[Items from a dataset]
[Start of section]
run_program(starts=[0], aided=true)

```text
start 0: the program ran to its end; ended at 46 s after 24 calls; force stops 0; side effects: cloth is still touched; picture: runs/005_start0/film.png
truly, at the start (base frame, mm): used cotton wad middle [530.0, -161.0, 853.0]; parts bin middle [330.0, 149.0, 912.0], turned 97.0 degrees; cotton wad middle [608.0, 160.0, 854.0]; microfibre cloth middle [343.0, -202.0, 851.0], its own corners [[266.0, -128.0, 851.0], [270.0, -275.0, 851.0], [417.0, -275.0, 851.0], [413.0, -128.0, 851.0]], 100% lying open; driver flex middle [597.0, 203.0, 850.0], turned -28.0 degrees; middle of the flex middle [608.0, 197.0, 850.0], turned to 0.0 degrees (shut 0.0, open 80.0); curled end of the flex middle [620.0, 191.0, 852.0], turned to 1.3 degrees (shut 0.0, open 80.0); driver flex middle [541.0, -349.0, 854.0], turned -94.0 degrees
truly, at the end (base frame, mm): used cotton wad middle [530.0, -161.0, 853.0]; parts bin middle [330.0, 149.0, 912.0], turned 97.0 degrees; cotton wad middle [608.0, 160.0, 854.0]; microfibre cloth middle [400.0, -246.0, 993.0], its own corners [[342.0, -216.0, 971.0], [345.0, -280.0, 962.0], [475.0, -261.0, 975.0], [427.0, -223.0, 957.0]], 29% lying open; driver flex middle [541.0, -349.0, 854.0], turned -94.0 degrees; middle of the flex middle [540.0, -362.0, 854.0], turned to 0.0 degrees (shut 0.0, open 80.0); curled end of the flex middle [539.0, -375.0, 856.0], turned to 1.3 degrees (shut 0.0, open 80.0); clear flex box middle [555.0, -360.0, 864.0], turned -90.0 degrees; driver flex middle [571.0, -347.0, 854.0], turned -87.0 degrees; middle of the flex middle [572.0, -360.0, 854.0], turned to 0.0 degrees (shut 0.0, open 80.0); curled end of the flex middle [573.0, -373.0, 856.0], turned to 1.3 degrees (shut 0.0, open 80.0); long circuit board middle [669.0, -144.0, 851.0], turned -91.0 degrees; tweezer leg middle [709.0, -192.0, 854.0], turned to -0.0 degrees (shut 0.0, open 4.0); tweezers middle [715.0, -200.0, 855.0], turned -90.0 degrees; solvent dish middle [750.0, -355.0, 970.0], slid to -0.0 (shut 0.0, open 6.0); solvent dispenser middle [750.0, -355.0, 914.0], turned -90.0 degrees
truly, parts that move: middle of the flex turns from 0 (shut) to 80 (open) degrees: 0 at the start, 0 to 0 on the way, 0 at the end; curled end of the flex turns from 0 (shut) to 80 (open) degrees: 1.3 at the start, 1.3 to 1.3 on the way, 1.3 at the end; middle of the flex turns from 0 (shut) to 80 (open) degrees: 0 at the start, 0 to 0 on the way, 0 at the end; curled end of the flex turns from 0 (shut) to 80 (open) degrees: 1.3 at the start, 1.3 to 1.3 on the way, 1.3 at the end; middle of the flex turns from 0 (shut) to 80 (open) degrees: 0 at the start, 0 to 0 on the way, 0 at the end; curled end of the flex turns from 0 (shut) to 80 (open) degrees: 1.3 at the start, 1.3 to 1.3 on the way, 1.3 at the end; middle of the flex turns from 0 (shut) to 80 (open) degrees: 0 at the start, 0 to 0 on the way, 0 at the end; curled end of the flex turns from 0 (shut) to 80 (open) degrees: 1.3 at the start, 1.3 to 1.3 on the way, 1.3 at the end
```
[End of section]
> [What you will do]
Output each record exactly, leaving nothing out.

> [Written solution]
run_program(starts=[0], aided=true)

```text
start 0: the program ran to its end; ended at 46 s after 24 calls; force stops 0; side effects: cloth is still touched; picture: runs/005_start0/film.png
truly, at the start (base frame, mm): used cotton wad middle [530.0, -161.0, 853.0]; parts bin middle [330.0, 149.0, 912.0], turned 97.0 degrees; cotton wad middle [608.0, 160.0, 854.0]; microfibre cloth middle [343.0, -202.0, 851.0], its own corners [[266.0, -128.0, 851.0], [270.0, -275.0, 851.0], [417.0, -275.0, 851.0], [413.0, -128.0, 851.0]], 100% lying open; driver flex middle [597.0, 203.0, 850.0], turned -28.0 degrees; middle of the flex middle [608.0, 197.0, 850.0], turned to 0.0 degrees (shut 0.0, open 80.0); curled end of the flex middle [620.0, 191.0, 852.0], turned to 1.3 degrees (shut 0.0, open 80.0); driver flex middle [541.0, -349.0, 854.0], turned -94.0 degrees
truly, at the end (base frame, mm): used cotton wad middle [530.0, -161.0, 853.0]; parts bin middle [330.0, 149.0, 912.0], turned 97.0 degrees; cotton wad middle [608.0, 160.0, 854.0]; microfibre cloth middle [400.0, -246.0, 993.0], its own corners [[342.0, -216.0, 971.0], [345.0, -280.0, 962.0], [475.0, -261.0, 975.0], [427.0, -223.0, 957.0]], 29% lying open; driver flex middle [541.0, -349.0, 854.0], turned -94.0 degrees; middle of the flex middle [540.0, -362.0, 854.0], turned to 0.0 degrees (shut 0.0, open 80.0); curled end of the flex middle [539.0, -375.0, 856.0], turned to 1.3 degrees (shut 0.0, open 80.0); clear flex box middle [555.0, -360.0, 864.0], turned -90.0 degrees; driver flex middle [571.0, -347.0, 854.0], turned -87.0 degrees; middle of the flex middle [572.0, -360.0, 854.0], turned to 0.0 degrees (shut 0.0, open 80.0); curled end of the flex middle [573.0, -373.0, 856.0], turned to 1.3 degrees (shut 0.0, open 80.0); long circuit board middle [669.0, -144.0, 851.0], turned -91.0 degrees; tweezer leg middle [709.0, -192.0, 854.0], turned to -0.0 degrees (shut 0.0, open 4.0); tweezers middle [715.0, -200.0, 855.0], turned -90.0 degrees; solvent dish middle [750.0, -355.0, 970.0], slid to -0.0 (shut 0.0, open 6.0); solvent dispenser middle [750.0, -355.0, 914.0], turned -90.0 degrees
truly, parts that move: middle of the flex turns from 0 (shut) to 80 (open) degrees: 0 at the start, 0 to 0 on the way, 0 at the end; curled end of the flex turns from 0 (shut) to 80 (open) degrees: 1.3 at the start, 1.3 to 1.3 on the way, 1.3 at the end; middle of the flex turns from 0 (shut) to 80 (open) degrees: 0 at the start, 0 to 0 on the way, 0 at the end; curled end of the flex turns from 0 (shut) to 80 (open) degrees: 1.3 at the start, 1.3 to 1.3 on the way, 1.3 at the end; middle of the flex turns from 0 (shut) to 80 (open) degrees: 0 at the start, 0 to 0 on the way, 0 at the end; curled end of the flex turns from 0 (shut) to 80 (open) degrees: 1.3 at the start, 1.3 to 1.3 on the way, 1.3 at the end; middle of the flex turns from 0 (shut) to 80 (open) degrees: 0 at the start, 0 to 0 on the way, 0 at the end; curled end of the flex turns from 0 (shut) to 80 (open) degrees: 1.3 at the start, 1.3 to 1.3 on the way, 1.3 at the end
```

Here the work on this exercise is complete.